Composite financial Instrument: The fair value of the liability portion of an optionally convertible bond is determined using a market interest rate for an equivalent non-convertible bond. This amount is recorded as a liability on an amortized cost basis until extinguished on conversion or redemption of the bonds. The remainder of the proceeds is attributable to the equity portion of the compound instrument. This is recognized and included in shareholders' equity.
De-recognition
A financial liability is derecognized when the obligation specified in the contract is discharged, cancelled or expires.
C. Offsetting of financial instruments:
Financial assets and financial liabilities are set and the net amount is reported in financial statements if there is a currently enforceable legal right to offset the recognized amounts and there is an intention to settle on a net basis, to realize the assets and settle the liabilities simultaneously.
2.17 Borrowing costs
General and specific borrowing costs (including exchange differences arising from foreign currency borrowing to the extent that they are regarded as an adjustment to interest cost) that are directly attributable to the acquisition, construction or production of a qualifying asset are capitalized during the period of time that is required to complete and prepare the asset for its
intended use or sale. Qualifying assets are assets that necessarily take a substantial period of time to get ready for their intended use orsale.

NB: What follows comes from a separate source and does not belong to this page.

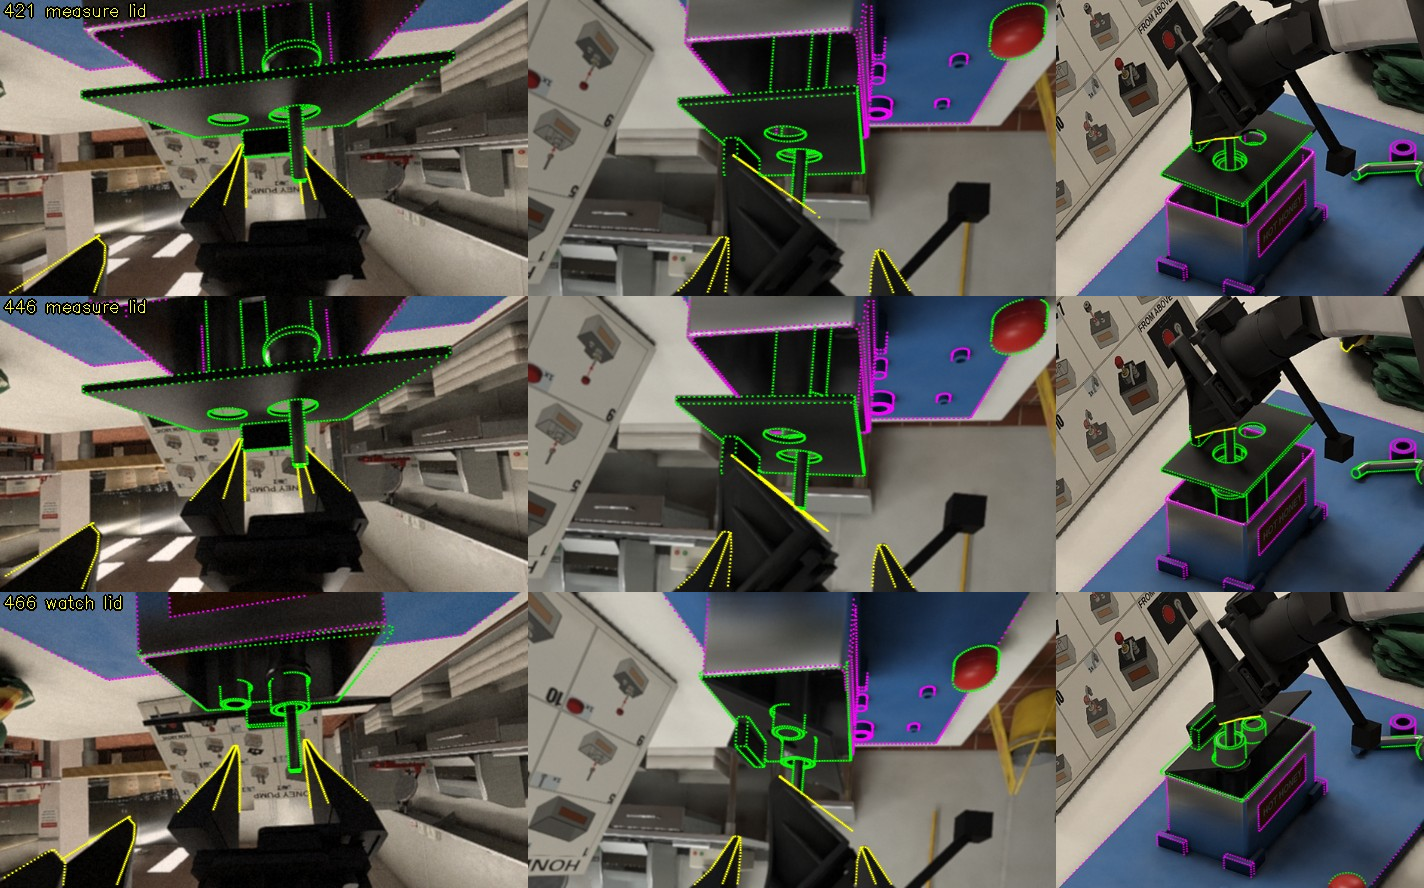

Investment income earned on the temporary investment of specific borrowings pending their expenditure on qualifying assets is deducted from the borrowing costs eligible for capitalization. Other borrowing costs are expensed in the period in which they are incurred.
2.18 Employee Benefits
Employee benefits consist of Short-Term Employment benefits such salary, bonus, commission etc, and contribution to employees state insurance, provident fund, gratuity fund and compensated absences.
Post-employment benefit plans Defined Contribution plans Contributions to defined contribution schemes such as Company's provident fund contribution is made to a government administered fund and charged as an expense to the Statement of Profit and Loss. The above benefits are classified as Defined Contribution Schemes as the Company has no further defined obligations beyond the monthly contributions.
2.19 Earnings per share (EPS)
Basic EPS is computed by dividing the profit or loss attributable to the equity shareholders of the Company by the weighted average number of Ordinary shares outstanding during the year. Diluted EPS is computed by adjusting the profit or loss attributable to the ordinary equity shareholders and the weighted average number of ordinary equity shares, for the effects of all dilutive potential Ordinary shares.